Peneliti MaPPI FHUi, Dio Ashar Wicaksana mengatakan, ada tiga alasan yang mendasari penilaian pihaknya terhadap Prasetyo. Pertama, terkait dengan jejak rekam, yang selama menjadi Jaksa, Prasetyo dinilai tidak mempunyai prestasi yang menonjol. "Bahkan beliau pernah terseret kasus korupsi penjualan kayu cendana ketika menjabat sebagai Kepala Kejaksaan Tinggi NTT pada Tahun 1999-2000," kata Dio, Kamis (20/11).
Kemudian yang kedua, sebagai anggota DPR dan politisi dari Partai Nasdem kata Dio, sulit dinafikan bahwa kepentingan politik lebih dijadikan ukuran utama. Apalagi jika dihubungkan dengan kepentingan Ketua Umum Partai Nasdem Surya Paloh yang masih berurusan dengan Kejaksaan Agung terkait kasus kredit Bank Mandiri senilai Rp 160 miliar.
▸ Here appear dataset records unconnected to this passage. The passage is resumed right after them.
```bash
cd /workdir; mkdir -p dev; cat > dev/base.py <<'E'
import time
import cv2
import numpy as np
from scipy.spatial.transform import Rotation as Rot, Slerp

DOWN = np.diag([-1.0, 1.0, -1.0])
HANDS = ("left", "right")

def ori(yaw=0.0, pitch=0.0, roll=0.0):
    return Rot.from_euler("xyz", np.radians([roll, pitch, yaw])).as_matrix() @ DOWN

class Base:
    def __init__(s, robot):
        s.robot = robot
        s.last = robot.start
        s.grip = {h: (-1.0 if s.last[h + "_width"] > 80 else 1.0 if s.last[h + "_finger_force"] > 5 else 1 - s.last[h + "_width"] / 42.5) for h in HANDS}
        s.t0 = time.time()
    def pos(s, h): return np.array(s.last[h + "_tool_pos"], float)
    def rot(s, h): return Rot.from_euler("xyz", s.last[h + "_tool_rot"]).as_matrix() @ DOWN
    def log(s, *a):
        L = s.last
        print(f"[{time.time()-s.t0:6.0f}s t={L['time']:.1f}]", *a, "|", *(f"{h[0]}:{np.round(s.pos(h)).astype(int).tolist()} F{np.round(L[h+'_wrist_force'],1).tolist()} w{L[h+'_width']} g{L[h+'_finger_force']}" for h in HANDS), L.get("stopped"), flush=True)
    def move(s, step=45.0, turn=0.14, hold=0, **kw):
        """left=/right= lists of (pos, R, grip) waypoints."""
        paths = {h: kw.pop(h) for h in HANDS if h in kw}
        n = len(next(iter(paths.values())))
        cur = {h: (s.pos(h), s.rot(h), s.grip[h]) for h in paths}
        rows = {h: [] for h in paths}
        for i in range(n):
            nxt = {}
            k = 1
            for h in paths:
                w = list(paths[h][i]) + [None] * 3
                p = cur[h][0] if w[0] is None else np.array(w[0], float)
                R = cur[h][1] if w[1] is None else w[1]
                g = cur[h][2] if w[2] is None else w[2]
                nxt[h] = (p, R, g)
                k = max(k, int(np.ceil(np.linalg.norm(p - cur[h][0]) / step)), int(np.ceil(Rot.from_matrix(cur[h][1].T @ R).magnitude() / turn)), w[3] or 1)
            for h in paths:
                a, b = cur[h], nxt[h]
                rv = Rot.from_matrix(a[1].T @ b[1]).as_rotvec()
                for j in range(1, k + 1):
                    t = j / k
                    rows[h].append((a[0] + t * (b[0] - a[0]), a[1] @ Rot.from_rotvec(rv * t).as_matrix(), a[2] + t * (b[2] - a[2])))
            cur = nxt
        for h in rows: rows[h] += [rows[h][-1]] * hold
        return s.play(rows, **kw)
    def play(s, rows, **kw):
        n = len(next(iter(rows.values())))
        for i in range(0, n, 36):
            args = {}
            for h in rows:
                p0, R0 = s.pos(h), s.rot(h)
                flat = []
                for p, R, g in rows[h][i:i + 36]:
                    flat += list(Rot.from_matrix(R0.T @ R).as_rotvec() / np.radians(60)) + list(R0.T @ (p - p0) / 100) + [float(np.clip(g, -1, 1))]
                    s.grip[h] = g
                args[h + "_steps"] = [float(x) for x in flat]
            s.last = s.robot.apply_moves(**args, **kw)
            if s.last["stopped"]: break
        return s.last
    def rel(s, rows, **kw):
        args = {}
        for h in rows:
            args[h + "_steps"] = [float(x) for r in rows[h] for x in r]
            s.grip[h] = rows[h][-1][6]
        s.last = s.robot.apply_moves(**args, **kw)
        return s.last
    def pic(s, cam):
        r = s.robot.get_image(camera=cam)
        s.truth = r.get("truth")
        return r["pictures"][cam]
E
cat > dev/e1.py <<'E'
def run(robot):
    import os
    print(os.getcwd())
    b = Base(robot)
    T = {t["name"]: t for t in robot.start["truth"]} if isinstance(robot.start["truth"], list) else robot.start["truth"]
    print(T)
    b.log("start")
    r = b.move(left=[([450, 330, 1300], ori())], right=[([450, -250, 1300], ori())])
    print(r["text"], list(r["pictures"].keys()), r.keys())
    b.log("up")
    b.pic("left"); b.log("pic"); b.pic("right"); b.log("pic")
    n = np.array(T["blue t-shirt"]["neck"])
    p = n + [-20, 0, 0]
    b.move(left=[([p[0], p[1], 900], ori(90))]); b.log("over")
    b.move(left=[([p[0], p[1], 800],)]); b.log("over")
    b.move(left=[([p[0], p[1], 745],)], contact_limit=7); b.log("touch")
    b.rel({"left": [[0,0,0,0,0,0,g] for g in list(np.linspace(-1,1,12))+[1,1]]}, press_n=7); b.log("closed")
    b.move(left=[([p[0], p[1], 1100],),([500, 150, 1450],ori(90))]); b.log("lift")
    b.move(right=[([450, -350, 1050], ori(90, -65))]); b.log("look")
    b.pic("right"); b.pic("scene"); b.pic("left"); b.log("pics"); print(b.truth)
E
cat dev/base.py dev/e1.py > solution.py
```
Ketiga, proses penunjukan yang tidak transparan. berbeda dengan proses seleksi menteri Kabinet Kerja yang melibatkan KPK dan PPATK.
Padahal lanjut Dio, banyak sekali pekerjaan rumah Jaksa Agung yang mesti diselesaikan, seperti merevisi Peraturan Jaksa Agung (Perja) tentang Pembinaan Karier Kejaksaan guna memperkecil subjektivitas dalam mutasi-promosi, upaya pendisiplinan pegawai terkait dengan banyaknya Jaksa yang melanggar etik dan bahkan terlibat kasus korupsi, menindaklanjuti perkara-perkara yang mandek, terutama di kasus-kasus korupsi dan penuntasan kasus HAM masa lalu, dan menjamin keterbukaan informasi di Kejaksaan.
"Berangkat dari beberapa catatan itu, kami menolak pengangkatan HM Prasetyo sebagai Jaksa Agung yang baru," kata salah satu peneliti ILR, Erwin Natosmal Oemar. Menurutnya, penunjukan Prasetyo yang merupakan seorang politisi berpotensi menumpukan integritas dan independensi Kejaksaan sebagai salah satu institusi penegakan hukum.
Padahal kata Erwin, seorang Jaksa Agung harus mandiri dalam menegakkan hukum dan tidak boleh diintervensi oleh kepentingan bisnis ataupun politik. Terpilihnya Prasetyo juga dinilai lebih condong untuk memenuhi hasrat kepentingan politik pihak tertentu daripada untuk mereformasi Kejaksaan sebagai yang dijanjikan Jokowi dalam Nawacitanya.